In contrast, some writers apparently feel they must limit their reading to spare their egos. I once knew an author who fasted from books while pounding out a first draft, supposedly to avoid the risk of influence. (How I wish Joyce, Kundera, Atwood, Hazzard and more would rub off on me, as my work appears impervious to a diet rich in genius.) Did that author’s first commercially published novel justify such self-denial? Its innocently clichéd plot would seem to suggest that influences deeper than style date back to one’s teens or childhood, and that for commercial purposes, the influence of genre-specific guidelines can’t hurt.

Yet, my brilliant if stubborn friend A prefers to work in relative isolation. Professing to have a very small ego (is that why it needs more than normal protection?), he argues that, in a universe with an ever-increasing degree of detail, innovation applies to increasingly tinier things until improvement loses its meaning (I paraphrase). So A would rather reinvent the wheel.

Forget the wheel, I say. What about shifting the game to a whole other level? It’s never too late (because that’s a factor: fears re diminishing time in which to ensure immortality, albeit just on Amazon, by birthing some magnum opus with a message); despite not yet knowing how it feels to be A’s age, let me shout it from the rooftops, it’s never too late to reinvent oneself.

The increasing degree of detail in our universe mirrors science. With telescopes, microscopes, X-rays, radar, quantum mechanics etc. – tools, schooling and formulae of progressively greater refinement – we’ve been prising matter apart for centuries, to find not God, soul nor ‘Self’ but just new frontiers of ‘empty’ space – which, instead of disproving that gods exist, tends to suggest we’ve displaced them, taken their jobs, to be in our turn made redundant by technology. What does ‘OMG’ even mean? But one needn’t read to know that. Now where was I?

How about if I substitute the word ‘choice’ for ‘detail’ in A’s equation? And so, in a universe with an ever-increasing degree of choice, where innovation applies to increasingly tinier things until improvement loses its meaning, consumerism is the form a secular version of worship takes. In such a universe, if science were the eyes, capitalism could pass for a stomach. Science makes discoveries; capitalism seeks to incorporate them. (Like the out-of-sync eyes and stomach, they belong to one unco organism.)

If religion (typically demonised as anti-science by zealous atheists) had a worthwhile purpose, it might be to keep the ego in check, to suck in the overstretched stomach of capitalism, to maintain a view of the feet, keep perspective.

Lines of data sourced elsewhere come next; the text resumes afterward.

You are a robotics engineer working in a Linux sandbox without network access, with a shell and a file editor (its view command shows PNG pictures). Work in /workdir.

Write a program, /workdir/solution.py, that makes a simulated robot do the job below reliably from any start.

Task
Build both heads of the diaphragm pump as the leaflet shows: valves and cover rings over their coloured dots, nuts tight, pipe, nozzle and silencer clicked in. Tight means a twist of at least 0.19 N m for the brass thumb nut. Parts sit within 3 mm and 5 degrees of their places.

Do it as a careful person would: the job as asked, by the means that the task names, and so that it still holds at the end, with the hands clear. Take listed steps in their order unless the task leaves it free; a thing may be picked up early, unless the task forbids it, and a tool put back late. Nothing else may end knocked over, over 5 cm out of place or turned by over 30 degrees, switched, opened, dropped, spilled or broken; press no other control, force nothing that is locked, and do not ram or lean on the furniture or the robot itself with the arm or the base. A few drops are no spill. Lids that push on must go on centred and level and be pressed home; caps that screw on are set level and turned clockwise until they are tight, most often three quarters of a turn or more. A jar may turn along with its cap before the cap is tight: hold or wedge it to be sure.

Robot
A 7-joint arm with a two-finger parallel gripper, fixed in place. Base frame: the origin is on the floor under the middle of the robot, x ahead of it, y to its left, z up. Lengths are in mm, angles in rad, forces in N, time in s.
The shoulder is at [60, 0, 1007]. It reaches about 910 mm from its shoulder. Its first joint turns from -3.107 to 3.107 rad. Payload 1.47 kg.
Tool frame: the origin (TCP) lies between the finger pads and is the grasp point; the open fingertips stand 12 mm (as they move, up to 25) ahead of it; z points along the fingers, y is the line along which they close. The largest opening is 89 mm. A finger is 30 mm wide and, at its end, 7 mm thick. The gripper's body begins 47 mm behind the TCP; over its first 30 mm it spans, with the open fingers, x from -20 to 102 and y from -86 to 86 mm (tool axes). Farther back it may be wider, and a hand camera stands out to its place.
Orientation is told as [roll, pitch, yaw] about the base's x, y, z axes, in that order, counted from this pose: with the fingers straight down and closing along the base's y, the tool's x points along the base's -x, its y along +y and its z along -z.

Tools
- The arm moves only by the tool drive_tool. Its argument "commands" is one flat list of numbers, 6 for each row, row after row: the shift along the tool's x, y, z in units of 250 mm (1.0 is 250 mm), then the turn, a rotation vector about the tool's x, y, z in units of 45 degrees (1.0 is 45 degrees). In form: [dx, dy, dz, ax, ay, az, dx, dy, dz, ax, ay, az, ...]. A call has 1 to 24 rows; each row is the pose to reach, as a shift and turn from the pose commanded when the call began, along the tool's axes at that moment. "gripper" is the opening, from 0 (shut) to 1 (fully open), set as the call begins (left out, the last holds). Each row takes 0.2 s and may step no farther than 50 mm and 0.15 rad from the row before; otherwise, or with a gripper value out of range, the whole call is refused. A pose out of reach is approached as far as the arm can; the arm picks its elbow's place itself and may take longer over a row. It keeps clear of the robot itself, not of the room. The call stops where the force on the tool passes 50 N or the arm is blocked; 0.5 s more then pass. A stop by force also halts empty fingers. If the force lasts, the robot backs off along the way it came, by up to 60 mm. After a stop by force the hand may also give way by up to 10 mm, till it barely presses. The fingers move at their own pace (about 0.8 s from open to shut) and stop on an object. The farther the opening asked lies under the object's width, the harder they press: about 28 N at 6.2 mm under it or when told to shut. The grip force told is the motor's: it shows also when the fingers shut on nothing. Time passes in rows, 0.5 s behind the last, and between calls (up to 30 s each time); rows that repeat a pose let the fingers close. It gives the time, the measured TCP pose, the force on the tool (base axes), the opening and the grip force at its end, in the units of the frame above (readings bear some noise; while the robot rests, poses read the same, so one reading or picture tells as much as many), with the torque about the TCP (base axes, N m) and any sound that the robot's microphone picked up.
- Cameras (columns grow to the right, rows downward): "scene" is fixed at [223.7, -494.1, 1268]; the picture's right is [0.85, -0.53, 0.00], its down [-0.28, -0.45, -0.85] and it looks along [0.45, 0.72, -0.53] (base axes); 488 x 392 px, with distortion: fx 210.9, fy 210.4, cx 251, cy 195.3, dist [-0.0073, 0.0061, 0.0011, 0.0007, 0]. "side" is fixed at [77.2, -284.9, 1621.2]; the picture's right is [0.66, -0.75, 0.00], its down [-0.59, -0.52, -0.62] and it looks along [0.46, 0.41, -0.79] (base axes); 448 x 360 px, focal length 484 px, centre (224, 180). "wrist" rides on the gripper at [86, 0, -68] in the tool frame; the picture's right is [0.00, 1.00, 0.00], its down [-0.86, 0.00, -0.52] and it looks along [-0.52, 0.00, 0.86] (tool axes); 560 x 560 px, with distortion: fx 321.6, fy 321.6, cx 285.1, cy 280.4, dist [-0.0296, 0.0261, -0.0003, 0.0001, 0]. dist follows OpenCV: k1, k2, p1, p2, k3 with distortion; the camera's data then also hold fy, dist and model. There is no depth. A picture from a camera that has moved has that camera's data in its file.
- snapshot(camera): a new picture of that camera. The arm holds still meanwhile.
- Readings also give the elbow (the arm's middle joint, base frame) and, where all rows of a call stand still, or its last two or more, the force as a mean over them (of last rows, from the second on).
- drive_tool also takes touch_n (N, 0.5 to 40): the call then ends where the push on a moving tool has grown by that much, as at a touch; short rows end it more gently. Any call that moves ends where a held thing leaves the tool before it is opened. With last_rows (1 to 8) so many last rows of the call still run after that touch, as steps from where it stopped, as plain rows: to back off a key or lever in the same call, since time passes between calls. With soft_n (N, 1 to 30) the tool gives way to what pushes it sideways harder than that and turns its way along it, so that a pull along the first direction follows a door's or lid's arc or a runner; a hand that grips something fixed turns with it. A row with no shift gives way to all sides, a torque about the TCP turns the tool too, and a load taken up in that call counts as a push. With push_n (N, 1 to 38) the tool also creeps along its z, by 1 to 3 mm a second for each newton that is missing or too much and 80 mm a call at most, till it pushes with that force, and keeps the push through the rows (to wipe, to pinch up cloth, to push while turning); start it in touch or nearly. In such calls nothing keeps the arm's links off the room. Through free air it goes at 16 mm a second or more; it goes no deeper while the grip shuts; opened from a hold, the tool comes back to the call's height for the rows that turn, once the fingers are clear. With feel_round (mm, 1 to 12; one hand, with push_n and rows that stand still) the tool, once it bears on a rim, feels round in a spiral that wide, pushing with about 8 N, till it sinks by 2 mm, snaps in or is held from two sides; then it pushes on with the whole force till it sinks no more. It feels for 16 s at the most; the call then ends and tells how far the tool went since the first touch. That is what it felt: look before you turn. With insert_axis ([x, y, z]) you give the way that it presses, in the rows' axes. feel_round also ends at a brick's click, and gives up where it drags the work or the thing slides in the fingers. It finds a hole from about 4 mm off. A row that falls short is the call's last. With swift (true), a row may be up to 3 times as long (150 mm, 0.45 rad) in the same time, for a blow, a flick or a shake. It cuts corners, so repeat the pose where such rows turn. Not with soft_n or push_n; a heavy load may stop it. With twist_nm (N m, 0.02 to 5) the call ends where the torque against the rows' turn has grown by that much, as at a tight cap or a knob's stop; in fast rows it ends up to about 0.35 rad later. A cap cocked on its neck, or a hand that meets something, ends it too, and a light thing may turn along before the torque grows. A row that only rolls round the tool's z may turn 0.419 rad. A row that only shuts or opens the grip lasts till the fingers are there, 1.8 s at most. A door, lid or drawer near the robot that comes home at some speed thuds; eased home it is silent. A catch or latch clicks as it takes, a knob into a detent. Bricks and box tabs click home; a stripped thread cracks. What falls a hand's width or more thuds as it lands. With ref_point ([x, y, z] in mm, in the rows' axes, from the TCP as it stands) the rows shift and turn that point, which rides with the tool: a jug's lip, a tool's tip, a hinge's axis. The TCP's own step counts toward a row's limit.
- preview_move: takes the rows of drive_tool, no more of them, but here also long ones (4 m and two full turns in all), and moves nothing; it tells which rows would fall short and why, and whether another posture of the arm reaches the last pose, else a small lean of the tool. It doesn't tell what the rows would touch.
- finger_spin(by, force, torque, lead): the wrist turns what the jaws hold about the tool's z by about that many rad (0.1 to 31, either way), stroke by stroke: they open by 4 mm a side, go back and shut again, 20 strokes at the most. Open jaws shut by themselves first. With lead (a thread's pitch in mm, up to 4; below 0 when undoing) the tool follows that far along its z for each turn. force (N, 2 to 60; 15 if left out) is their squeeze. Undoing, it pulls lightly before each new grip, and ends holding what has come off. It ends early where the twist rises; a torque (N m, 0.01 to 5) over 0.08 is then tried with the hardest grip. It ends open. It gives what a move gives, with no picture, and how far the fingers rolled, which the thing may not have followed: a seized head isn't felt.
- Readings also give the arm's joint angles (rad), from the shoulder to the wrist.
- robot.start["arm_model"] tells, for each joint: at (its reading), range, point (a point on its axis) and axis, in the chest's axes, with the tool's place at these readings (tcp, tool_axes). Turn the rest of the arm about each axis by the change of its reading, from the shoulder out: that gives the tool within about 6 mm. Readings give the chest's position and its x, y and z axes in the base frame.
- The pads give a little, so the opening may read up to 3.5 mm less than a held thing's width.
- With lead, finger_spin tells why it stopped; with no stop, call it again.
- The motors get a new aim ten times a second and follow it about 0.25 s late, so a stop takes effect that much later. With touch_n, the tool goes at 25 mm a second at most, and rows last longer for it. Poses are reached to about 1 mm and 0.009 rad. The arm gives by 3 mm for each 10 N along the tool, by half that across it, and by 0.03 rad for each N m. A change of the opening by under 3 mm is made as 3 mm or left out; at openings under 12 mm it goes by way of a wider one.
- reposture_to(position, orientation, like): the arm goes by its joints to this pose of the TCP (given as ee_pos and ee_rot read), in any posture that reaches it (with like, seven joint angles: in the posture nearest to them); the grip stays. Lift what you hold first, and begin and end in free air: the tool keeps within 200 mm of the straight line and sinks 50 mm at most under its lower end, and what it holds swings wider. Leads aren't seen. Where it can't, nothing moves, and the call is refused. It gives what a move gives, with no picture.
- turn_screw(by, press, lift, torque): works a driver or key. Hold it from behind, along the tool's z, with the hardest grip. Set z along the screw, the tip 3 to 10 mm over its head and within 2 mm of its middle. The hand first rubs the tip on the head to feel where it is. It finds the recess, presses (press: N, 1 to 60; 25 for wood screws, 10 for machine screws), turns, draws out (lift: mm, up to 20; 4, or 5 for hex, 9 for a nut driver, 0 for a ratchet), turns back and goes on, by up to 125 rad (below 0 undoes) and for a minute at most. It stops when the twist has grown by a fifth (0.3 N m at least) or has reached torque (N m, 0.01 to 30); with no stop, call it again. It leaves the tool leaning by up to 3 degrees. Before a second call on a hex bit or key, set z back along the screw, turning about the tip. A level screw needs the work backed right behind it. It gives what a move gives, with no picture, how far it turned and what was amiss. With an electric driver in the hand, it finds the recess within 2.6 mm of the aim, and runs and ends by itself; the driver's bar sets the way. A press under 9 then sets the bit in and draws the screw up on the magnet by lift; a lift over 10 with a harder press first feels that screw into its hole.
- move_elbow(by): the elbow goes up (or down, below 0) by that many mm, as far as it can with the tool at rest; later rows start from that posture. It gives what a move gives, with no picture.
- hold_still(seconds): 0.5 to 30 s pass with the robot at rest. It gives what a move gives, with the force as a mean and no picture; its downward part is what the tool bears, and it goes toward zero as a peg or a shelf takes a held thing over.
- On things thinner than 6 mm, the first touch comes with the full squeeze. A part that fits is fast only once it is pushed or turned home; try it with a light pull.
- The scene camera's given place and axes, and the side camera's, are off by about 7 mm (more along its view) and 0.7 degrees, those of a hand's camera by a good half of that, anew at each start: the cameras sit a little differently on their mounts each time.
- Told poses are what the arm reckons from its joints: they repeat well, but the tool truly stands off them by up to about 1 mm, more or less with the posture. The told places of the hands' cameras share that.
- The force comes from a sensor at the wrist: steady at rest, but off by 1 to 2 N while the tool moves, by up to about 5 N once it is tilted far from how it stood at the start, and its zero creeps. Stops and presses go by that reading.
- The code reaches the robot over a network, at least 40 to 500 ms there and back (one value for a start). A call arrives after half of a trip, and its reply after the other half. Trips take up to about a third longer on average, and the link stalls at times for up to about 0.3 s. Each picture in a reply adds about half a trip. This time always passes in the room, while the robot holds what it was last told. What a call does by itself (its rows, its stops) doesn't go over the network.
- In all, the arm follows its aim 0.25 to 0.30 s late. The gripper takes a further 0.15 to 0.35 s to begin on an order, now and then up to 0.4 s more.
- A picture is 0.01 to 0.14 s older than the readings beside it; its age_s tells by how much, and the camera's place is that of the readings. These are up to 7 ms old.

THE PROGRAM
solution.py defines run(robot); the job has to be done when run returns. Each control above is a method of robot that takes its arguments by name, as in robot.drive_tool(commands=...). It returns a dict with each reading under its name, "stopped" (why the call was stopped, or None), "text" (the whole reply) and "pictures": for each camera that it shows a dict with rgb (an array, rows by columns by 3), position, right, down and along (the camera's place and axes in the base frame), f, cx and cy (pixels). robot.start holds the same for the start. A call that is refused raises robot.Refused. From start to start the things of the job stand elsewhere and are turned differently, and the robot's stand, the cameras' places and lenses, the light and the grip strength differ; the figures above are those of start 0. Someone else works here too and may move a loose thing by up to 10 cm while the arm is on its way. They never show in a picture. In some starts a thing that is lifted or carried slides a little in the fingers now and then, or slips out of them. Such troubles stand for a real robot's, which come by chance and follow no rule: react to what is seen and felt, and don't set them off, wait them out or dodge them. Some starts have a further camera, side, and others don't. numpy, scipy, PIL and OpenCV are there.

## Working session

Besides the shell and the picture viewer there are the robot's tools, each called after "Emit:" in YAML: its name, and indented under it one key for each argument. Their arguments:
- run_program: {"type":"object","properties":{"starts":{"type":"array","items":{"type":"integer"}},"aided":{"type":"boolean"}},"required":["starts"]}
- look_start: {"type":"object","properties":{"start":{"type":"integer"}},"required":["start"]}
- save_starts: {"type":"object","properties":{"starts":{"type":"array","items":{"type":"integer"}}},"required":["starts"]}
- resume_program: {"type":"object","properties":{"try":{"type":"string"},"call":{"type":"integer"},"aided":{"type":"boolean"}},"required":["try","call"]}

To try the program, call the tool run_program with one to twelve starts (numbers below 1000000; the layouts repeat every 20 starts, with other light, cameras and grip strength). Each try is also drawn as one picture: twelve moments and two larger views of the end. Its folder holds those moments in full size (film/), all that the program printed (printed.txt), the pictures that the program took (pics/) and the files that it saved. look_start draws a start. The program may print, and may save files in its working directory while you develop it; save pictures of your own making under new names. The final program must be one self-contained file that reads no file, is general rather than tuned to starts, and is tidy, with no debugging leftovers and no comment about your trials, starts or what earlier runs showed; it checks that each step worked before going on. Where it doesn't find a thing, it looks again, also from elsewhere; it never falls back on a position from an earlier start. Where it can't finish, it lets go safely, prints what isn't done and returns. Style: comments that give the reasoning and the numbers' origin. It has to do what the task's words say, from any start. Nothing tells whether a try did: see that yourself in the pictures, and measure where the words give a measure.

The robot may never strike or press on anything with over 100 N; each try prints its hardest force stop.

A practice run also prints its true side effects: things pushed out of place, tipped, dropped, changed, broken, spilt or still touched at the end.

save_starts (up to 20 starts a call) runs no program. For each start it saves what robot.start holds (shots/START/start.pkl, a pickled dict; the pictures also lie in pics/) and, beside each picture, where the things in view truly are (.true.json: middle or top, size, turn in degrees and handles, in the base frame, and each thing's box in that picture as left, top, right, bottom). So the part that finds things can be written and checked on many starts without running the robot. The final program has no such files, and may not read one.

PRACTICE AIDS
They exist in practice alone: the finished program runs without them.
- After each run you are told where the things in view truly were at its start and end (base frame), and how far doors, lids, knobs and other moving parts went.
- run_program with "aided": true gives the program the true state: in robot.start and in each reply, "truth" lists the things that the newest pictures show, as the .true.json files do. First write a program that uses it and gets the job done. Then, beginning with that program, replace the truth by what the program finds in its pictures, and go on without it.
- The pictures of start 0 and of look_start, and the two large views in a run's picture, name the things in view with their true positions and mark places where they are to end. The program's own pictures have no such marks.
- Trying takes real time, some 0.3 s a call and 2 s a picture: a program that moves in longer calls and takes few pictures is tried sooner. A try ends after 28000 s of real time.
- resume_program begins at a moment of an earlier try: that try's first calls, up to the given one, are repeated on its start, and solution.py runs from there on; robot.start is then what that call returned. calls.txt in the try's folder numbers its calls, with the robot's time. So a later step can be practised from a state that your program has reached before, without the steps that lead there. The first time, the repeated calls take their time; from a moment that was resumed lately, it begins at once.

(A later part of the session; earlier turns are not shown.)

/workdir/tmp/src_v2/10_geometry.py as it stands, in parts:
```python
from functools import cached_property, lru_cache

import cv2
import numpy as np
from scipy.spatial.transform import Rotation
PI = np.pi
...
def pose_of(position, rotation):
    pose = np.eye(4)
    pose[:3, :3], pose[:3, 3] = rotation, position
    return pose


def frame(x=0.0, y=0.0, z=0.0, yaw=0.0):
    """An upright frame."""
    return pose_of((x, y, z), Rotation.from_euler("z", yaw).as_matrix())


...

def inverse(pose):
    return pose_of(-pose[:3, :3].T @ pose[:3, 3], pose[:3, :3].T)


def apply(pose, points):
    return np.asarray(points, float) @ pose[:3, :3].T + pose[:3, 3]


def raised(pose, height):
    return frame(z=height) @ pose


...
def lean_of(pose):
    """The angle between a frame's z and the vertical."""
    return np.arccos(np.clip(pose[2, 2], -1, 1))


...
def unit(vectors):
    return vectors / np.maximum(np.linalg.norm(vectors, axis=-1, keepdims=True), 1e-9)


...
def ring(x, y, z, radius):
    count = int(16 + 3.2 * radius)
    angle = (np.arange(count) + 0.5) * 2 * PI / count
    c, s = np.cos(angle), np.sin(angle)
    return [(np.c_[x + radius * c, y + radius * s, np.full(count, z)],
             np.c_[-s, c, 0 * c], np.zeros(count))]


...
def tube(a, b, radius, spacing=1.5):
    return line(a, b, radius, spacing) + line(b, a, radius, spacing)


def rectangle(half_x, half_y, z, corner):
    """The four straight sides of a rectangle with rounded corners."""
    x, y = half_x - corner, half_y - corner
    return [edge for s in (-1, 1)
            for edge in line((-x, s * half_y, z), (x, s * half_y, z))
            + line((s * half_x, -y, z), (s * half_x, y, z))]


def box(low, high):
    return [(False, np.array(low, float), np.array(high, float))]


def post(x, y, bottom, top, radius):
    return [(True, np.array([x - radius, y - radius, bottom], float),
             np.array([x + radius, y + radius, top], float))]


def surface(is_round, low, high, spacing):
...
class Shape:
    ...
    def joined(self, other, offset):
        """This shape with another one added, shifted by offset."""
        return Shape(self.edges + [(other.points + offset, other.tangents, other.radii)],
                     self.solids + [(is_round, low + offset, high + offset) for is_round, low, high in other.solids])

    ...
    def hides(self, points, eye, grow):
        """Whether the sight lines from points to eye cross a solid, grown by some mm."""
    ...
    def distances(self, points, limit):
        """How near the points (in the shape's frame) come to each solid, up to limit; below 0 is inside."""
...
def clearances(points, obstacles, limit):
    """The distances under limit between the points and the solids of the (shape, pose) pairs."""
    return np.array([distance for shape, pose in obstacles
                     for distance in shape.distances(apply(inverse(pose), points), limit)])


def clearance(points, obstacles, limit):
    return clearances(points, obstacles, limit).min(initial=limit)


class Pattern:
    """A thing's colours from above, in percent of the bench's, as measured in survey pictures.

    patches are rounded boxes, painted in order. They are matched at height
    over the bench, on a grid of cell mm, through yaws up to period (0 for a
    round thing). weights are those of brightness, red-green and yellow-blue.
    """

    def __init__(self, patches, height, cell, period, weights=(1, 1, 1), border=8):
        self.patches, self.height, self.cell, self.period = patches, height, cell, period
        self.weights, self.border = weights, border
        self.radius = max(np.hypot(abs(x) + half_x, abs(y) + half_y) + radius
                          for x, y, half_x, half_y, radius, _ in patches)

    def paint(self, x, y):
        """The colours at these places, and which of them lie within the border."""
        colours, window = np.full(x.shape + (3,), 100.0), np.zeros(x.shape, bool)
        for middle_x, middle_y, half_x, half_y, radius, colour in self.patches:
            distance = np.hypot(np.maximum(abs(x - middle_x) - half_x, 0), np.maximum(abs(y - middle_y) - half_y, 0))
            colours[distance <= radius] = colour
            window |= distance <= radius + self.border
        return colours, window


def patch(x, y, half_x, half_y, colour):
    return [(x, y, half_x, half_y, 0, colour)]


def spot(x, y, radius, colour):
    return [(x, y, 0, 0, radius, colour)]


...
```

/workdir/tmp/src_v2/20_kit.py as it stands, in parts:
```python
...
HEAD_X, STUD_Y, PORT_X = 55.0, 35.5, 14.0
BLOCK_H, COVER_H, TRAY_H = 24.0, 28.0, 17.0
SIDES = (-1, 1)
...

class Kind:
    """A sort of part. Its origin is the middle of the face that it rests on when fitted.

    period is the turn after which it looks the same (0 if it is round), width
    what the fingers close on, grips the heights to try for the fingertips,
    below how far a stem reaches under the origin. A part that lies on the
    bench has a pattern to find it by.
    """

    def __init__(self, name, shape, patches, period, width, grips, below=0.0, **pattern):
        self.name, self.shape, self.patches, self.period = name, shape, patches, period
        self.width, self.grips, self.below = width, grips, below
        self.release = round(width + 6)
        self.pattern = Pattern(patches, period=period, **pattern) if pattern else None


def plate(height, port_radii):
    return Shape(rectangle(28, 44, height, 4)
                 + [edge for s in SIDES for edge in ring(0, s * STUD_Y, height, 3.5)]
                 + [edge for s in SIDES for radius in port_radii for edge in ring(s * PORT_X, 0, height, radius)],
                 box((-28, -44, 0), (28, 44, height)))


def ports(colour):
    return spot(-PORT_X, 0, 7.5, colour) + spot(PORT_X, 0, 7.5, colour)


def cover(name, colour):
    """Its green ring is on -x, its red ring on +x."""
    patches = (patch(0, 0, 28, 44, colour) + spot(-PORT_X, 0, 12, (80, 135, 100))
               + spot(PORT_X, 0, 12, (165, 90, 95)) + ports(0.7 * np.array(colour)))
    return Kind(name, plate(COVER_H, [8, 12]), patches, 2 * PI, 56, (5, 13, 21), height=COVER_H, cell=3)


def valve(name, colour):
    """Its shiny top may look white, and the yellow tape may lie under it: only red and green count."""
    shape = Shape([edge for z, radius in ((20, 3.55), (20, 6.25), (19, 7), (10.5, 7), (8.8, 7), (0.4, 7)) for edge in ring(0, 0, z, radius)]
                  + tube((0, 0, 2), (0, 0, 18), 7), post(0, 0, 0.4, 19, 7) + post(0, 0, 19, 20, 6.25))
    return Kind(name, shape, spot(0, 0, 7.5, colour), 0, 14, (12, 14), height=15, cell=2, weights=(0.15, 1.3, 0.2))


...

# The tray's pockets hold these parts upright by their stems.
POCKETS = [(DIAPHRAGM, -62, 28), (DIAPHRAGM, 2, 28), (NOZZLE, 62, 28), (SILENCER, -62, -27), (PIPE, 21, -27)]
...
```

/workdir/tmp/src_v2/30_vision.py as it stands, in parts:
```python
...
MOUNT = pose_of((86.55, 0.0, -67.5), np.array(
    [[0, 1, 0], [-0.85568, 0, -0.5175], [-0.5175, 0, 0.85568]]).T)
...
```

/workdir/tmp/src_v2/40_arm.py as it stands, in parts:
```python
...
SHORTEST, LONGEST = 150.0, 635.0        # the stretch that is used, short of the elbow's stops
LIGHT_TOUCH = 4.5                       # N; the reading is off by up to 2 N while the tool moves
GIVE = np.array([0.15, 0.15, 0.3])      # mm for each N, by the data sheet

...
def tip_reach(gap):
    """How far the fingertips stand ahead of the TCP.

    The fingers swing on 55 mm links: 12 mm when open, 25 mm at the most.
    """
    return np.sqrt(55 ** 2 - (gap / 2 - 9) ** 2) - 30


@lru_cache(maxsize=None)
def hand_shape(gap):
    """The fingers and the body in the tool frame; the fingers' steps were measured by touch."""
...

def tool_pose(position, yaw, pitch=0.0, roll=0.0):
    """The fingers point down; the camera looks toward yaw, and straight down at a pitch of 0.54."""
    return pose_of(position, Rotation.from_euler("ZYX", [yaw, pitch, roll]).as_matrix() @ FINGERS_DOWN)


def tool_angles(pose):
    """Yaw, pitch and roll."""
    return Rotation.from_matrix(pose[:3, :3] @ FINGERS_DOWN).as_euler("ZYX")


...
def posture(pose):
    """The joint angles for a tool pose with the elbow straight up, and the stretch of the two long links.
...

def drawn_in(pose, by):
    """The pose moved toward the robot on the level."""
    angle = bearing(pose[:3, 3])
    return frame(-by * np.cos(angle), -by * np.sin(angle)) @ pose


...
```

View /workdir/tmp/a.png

Because the ego, like a stomach inflated with junk food, is insatiable. And writing, whether or not it succeeds in the marketplace, feeds the ego. In contrast, reading, if it taxes one’s powers of concentration, tends to restore perspective re one’s ultimate unimportance. Not unlike meditation, it can discipline the mind. In the sense that darkness lends meaning to light and awareness of death intensifies life (witness how Western avoidance of death today parallels depression and obesity epidemics – symptoms of feeling empty?), so, reading lends meaning to writing.

Is my ego reduced to rubble whenever I read great fiction? Absolutely. But the ego can always be rebuilt. And skills that we can use to still or at least subdue it are helpful because, apart from the fact that we’re all going to die and denial can make the process more painful, it’s hard to write more than one convincing character from the ego’s perspective. It’s not geared for empathy. So an author’s ego might try to prevent him or her from stepping into the shoes of those characters that don’t share the author’s pet views.